During my “official” stop there several weeks before, I’d heard about an upcoming prayer conference that stirred a longing inside me. Months of constant travel, attending a different church service nearly every week – many of them in languages I did not speak – plus contracting multiple parasites, losing a suitcase, and getting held up at knife-point – had drained me more than I’d realized. As soon as I heard of that prayer conference, its promise of retreat and renewal beckoned.

When I reached our hotel meeting room the first day, I saw that the conference schedule included two afternoons of “practice” – either to prayer-walk through and for the nearby streets of Vancouver, or to try some prayer evangelism. Inside, I recoiled. Yes, of course, I knew we’re all called to share the gospel, but like many Christians, I’ve spent most of life hoping that the more covert “relational evangelism” would suffice.

The first day, I chose a prayer walk. But twenty minutes into our walk, my partner and I passed a man with an intense expression whom I suddenly felt prompted to talk to. “What?” I thought. “No way. I’m sorry, Lord, but I signed up to pray, not to chat up strangers.”

The feeling persisted, even as we passed the man and kept walking. Finally, I reluctantly said to my partner, “I feel like we should talk to that man we passed back there.” He seemed even more timid than I, but assented, with a tacit agreement that I take the lead.
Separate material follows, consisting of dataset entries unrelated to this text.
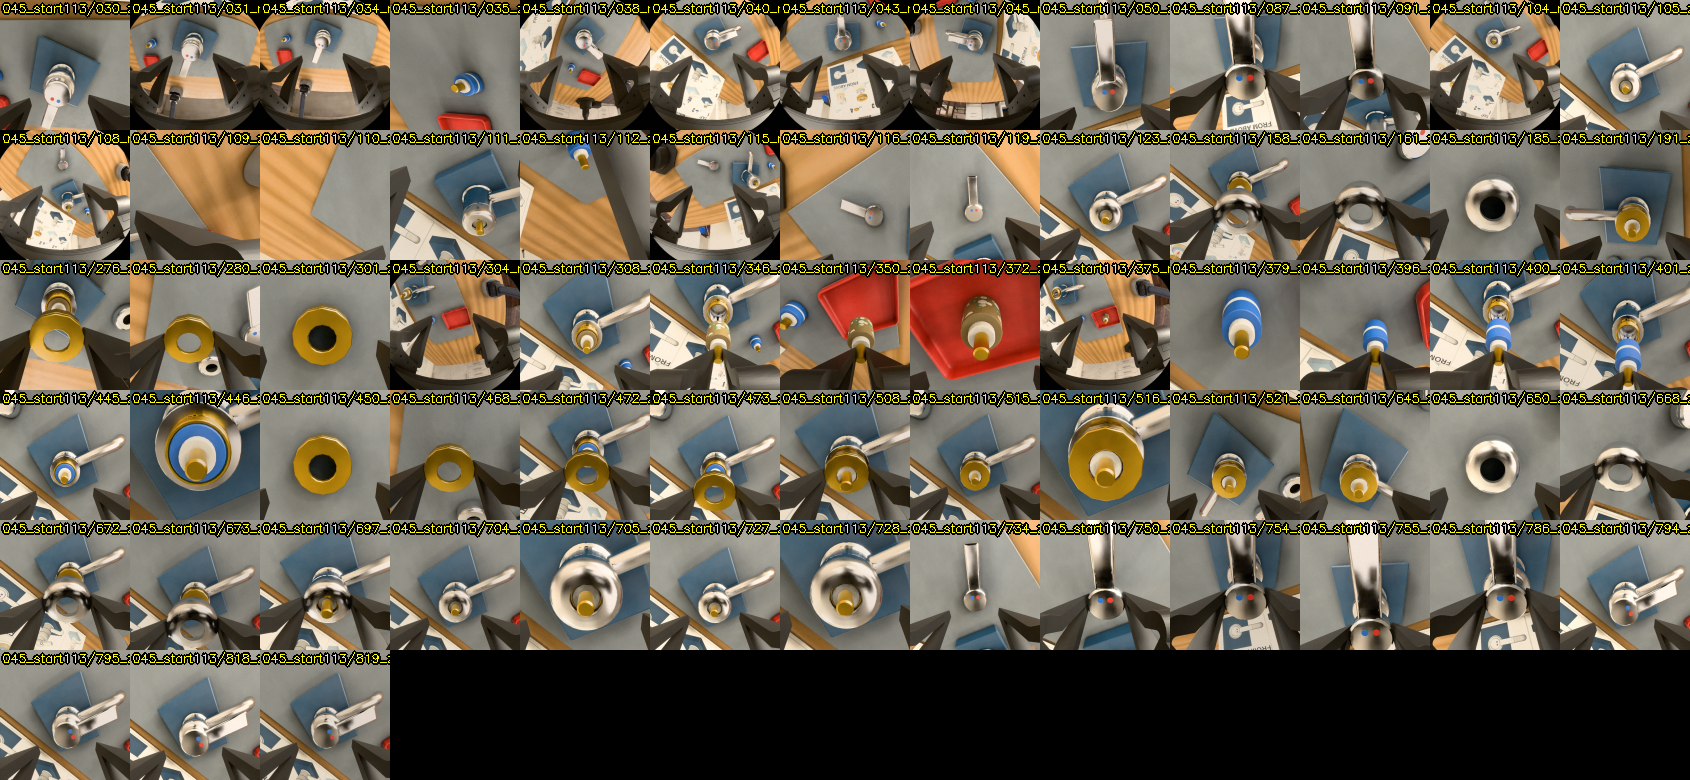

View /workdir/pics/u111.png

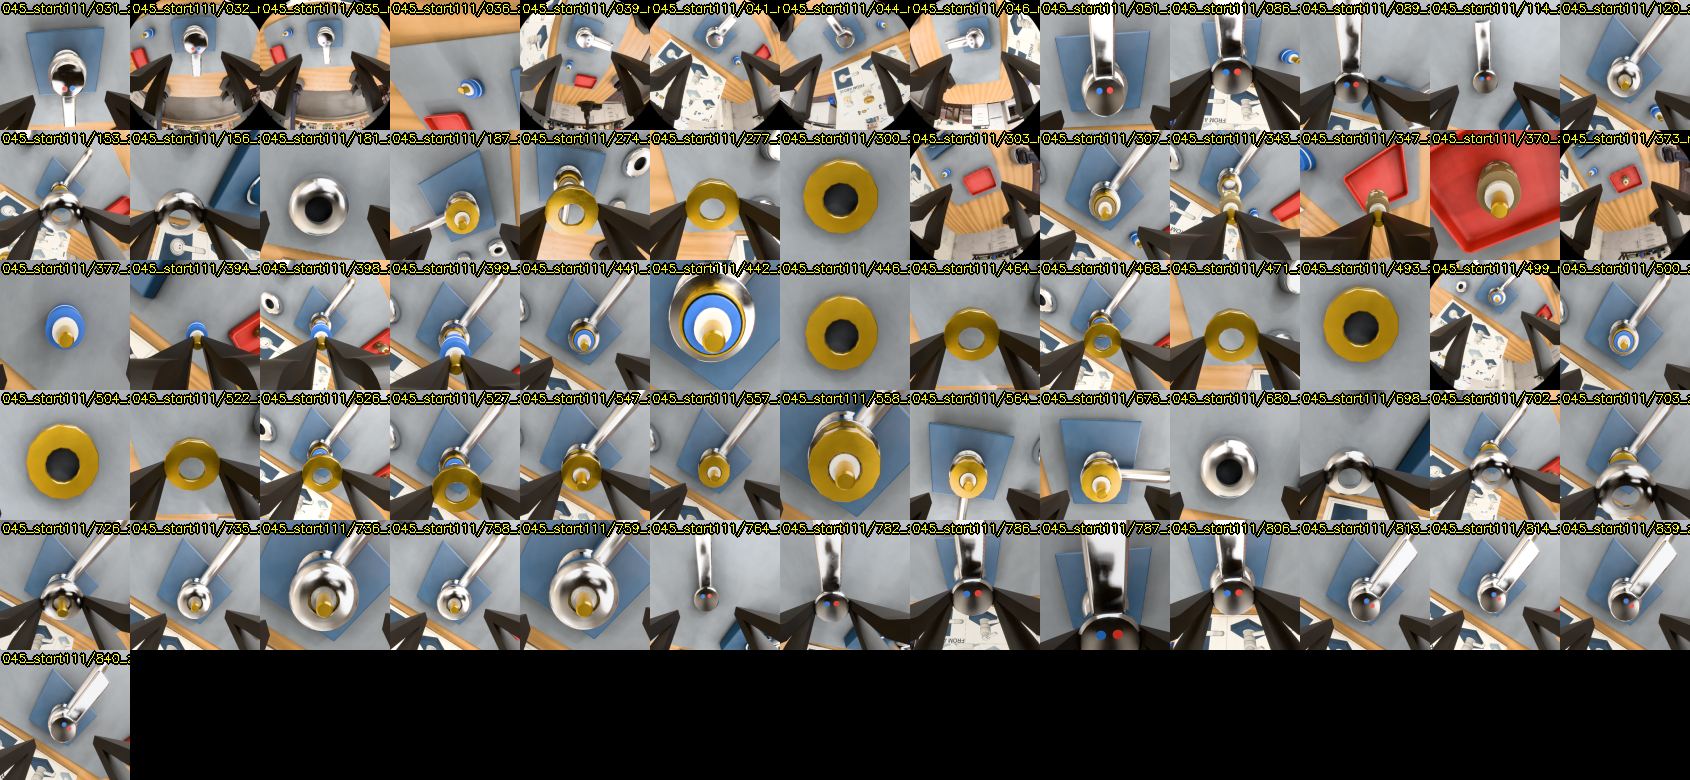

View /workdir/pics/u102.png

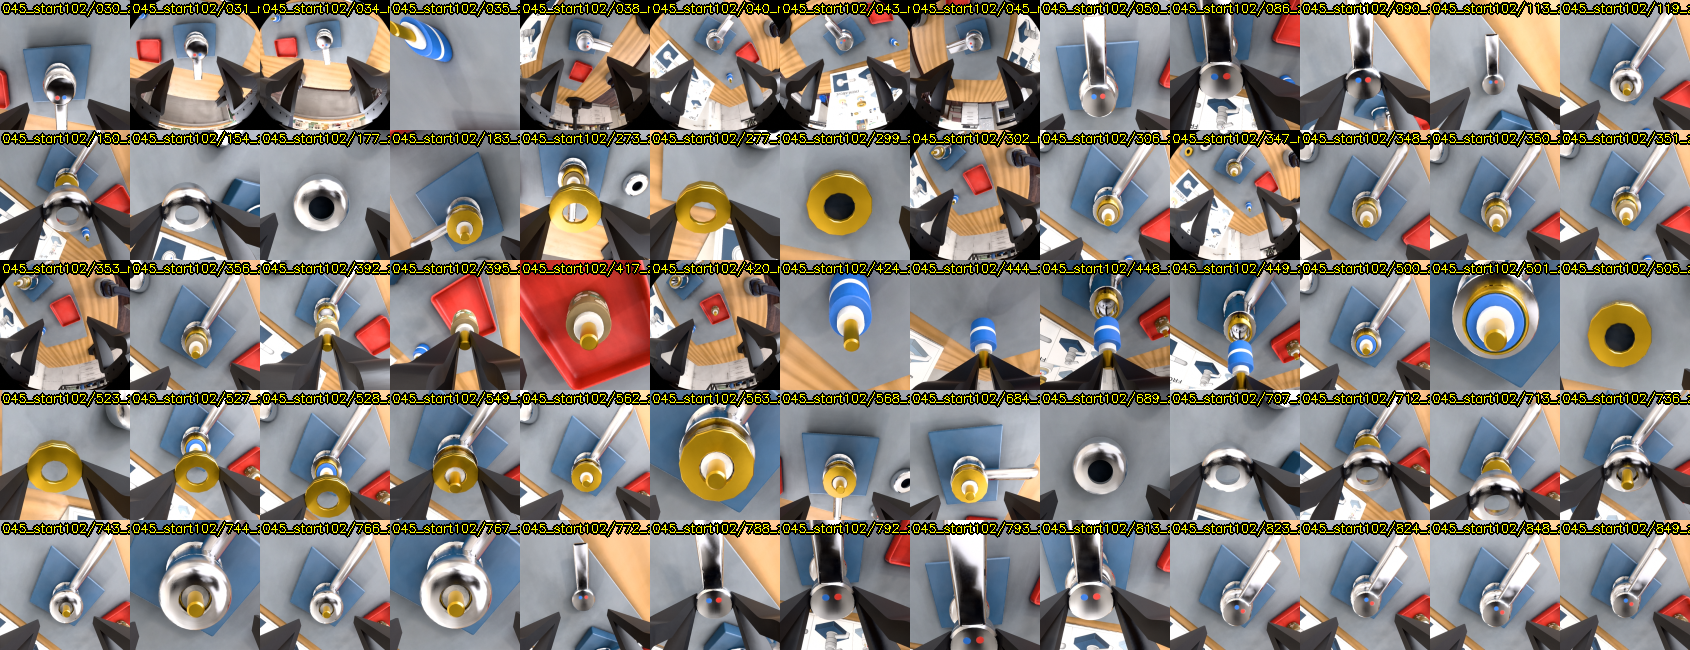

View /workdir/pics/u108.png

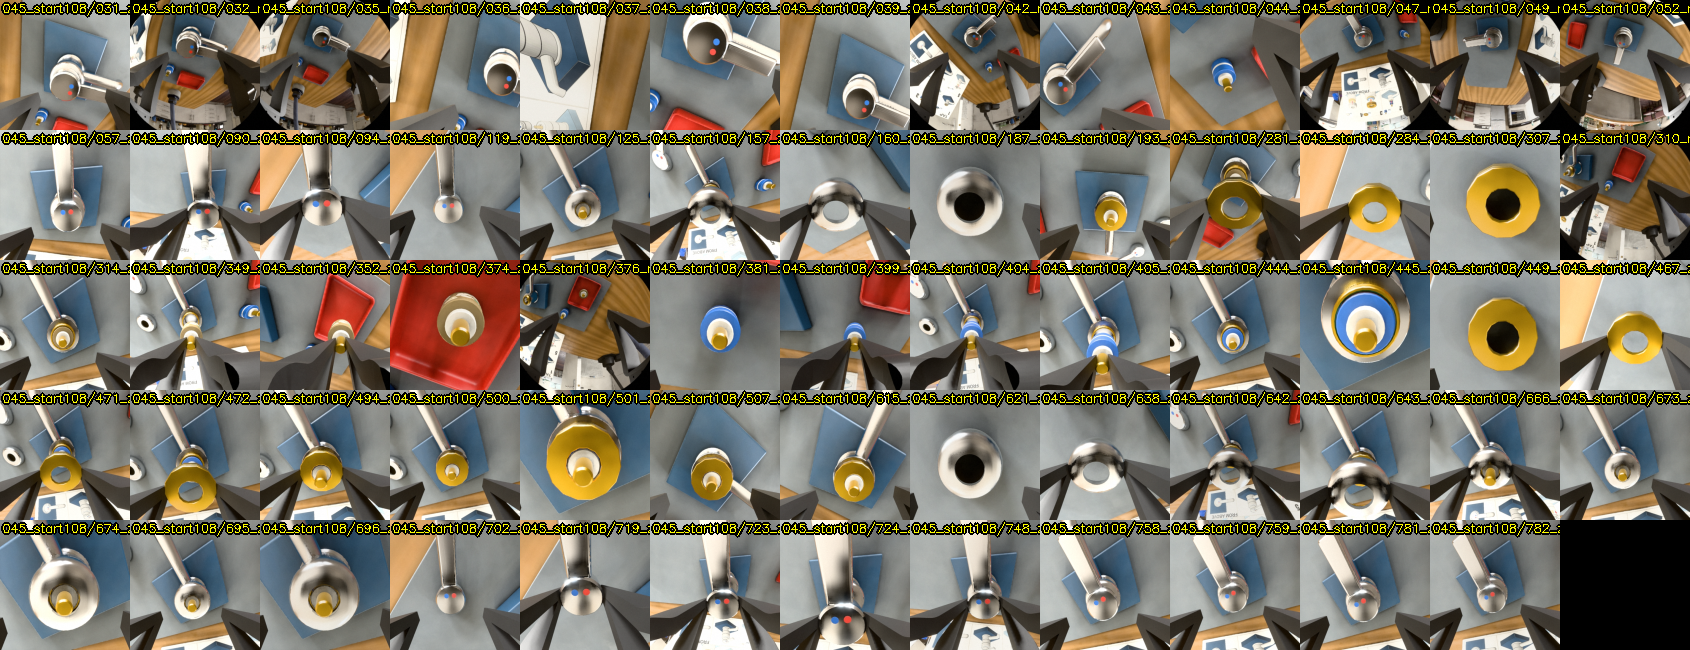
Uttering a quick prayer for help, we turned around, went back to the man, and I found an excuse to start talking with him. The whole conversation took maybe ten minutes. By the end, the man proved so open that he agreed when my partner asked to pray for him. The ensuing prayer packed in so much of the gospel that I cringed, fearing we had turned the man off for good. But to my amazement, he hugged us both as we left and said, “You’re doing good work.”

And there it was: a fruitfulness in which all Christians could participate – single or married, retired, self-employed, or working in ministry.

At one point during the prayer conference, the host organization’s founder, John Smed, noted that public proclamation of the gospel played a significant role in the early church’s growth. That runs counter to the softer model of “relationship evangelism” I grew up with. And it certainly contradicts the more implicit, yet prevalent, assumption that the church grows through procreation and childhood exposure to Christian parents.

When Jesus sent his followers out to proclaim the coming kingdom, he told them, “The harvest is plentiful, but the laborers are few. Therefore pray earnestly to the Lord of the harvest to send out laborers into his harvest” (Luke 10:2). He didn’t say, “Those willing to parent are few.”

Likewise, just before he left his disciples, Jesus commanded them not “go, get married, and raise Christian children,” but, “go therefore and make disciples of all nations, baptizing them in the name of the Father and of the Son and of the Holy Spirit, teaching them to observe all that I have commanded you” (Matt. 28:19-20).

The day I finally sat down to interview Father Fred in Valencia, he radically expanded on a key Bible passage about marriage: “It’s not good for man to be alone” (Gen. 2:18). These words, Father Fred showed me, can also be read as a call to community, and particularly to shared housing. What would happen if more churches took that reading to heart?

When we become a family formed by the Spirit’s call rather than marriage, the church displays more of the love that Jesus said would identify us as his followers. Our mission becomes God’s kingdom, which offers meaning and purpose for all Christians. And when we seek first that kingdom, we open our hands to receive whatever life and community God wants to give us.